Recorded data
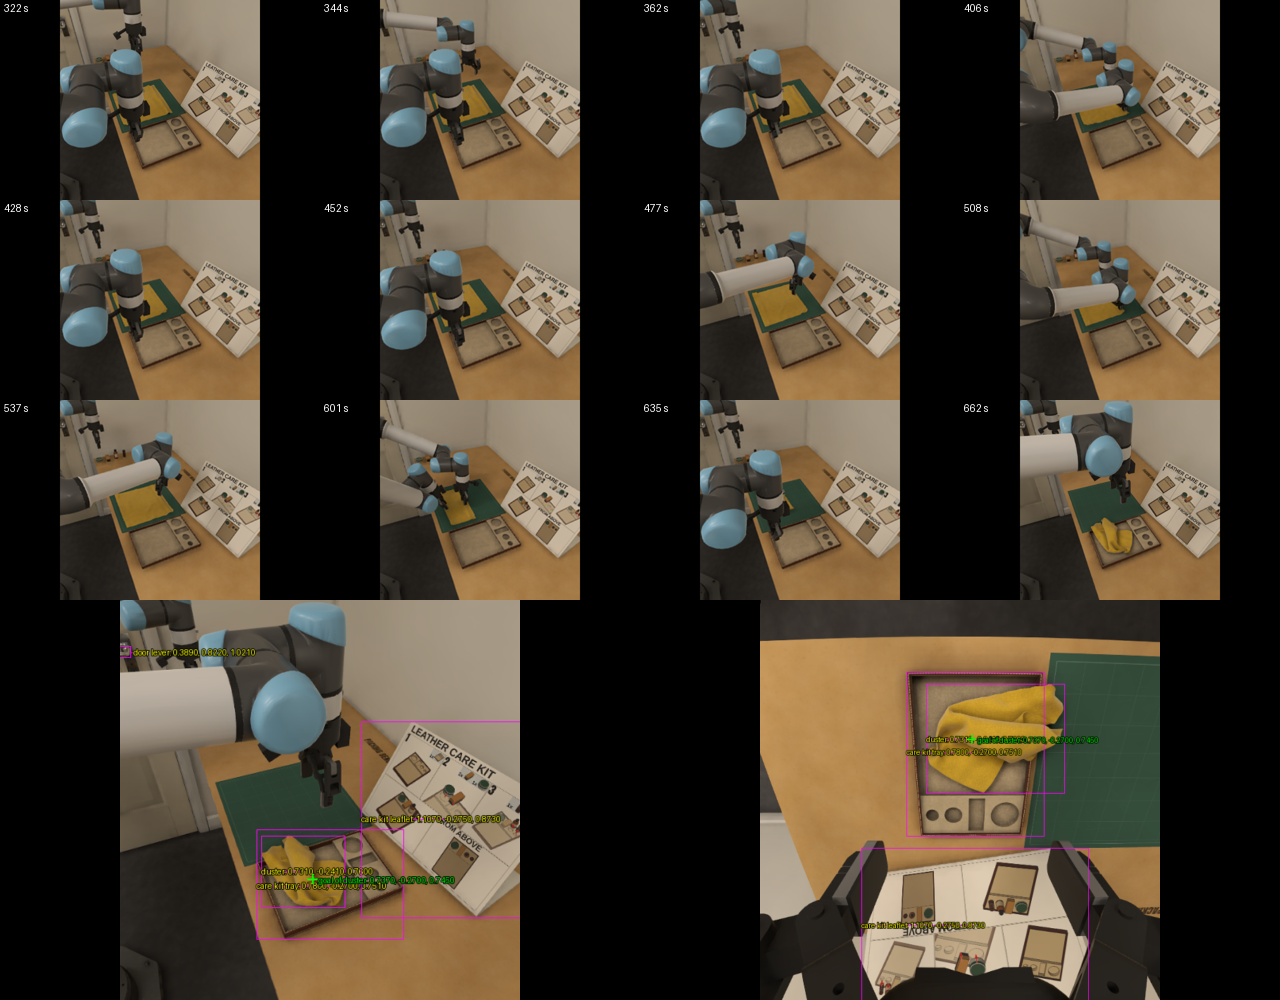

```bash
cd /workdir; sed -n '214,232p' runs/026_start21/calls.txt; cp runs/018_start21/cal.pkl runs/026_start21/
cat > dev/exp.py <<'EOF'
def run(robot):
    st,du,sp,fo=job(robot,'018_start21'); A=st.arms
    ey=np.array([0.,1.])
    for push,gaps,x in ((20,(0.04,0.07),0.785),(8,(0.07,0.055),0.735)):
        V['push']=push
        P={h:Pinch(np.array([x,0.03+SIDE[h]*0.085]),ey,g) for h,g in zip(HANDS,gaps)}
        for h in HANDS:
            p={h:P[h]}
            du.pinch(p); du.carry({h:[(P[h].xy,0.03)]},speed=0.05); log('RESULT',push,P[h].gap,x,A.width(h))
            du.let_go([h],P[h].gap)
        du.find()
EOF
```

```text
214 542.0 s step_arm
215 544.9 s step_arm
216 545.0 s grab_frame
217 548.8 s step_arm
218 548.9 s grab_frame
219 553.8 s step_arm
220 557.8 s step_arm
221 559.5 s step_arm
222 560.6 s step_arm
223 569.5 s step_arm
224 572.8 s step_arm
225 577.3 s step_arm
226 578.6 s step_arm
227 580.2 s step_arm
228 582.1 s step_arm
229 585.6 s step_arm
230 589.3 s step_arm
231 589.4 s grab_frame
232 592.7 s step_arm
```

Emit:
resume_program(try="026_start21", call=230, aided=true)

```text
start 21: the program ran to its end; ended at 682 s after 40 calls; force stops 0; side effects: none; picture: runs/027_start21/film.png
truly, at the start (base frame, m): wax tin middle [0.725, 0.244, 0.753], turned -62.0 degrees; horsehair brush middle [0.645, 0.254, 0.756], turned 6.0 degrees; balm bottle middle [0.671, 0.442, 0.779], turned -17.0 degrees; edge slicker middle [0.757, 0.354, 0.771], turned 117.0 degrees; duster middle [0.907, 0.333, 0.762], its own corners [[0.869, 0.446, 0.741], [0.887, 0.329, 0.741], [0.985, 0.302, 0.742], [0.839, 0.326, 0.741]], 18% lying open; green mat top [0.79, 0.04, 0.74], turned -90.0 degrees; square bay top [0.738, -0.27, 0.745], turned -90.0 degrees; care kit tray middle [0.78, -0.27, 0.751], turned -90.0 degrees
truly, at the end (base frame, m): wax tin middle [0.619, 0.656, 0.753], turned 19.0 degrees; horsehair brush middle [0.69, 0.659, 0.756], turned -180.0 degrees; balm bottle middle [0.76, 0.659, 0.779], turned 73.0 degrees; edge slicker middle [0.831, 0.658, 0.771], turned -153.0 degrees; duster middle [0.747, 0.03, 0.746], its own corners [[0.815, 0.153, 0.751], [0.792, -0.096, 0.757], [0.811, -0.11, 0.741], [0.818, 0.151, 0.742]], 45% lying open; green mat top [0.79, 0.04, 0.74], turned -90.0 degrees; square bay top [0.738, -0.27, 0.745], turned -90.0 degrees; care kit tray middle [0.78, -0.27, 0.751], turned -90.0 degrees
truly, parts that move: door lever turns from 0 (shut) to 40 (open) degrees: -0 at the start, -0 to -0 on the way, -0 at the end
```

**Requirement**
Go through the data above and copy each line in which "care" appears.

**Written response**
truly, at the start (base frame, m): wax tin middle [0.725, 0.244, 0.753], turned -62.0 degrees; horsehair brush middle [0.645, 0.254, 0.756], turned 6.0 degrees; balm bottle middle [0.671, 0.442, 0.779], turned -17.0 degrees; edge slicker middle [0.757, 0.354, 0.771], turned 117.0 degrees; duster middle [0.907, 0.333, 0.762], its own corners [[0.869, 0.446, 0.741], [0.887, 0.329, 0.741], [0.985, 0.302, 0.742], [0.839, 0.326, 0.741]], 18% lying open; green mat top [0.79, 0.04, 0.74], turned -90.0 degrees; square bay top [0.738, -0.27, 0.745], turned -90.0 degrees; care kit tray middle [0.78, -0.27, 0.751], turned -90.0 degrees
truly, at the end (base frame, m): wax tin middle [0.619, 0.656, 0.753], turned 19.0 degrees; horsehair brush middle [0.69, 0.659, 0.756], turned -180.0 degrees; balm bottle middle [0.76, 0.659, 0.779], turned 73.0 degrees; edge slicker middle [0.831, 0.658, 0.771], turned -153.0 degrees; duster middle [0.747, 0.03, 0.746], its own corners [[0.815, 0.153, 0.751], [0.792, -0.096, 0.757], [0.811, -0.11, 0.741], [0.818, 0.151, 0.742]], 45% lying open; green mat top [0.79, 0.04, 0.74], turned -90.0 degrees; square bay top [0.738, -0.27, 0.745], turned -90.0 degrees; care kit tray middle [0.78, -0.27, 0.751], turned -90.0 degrees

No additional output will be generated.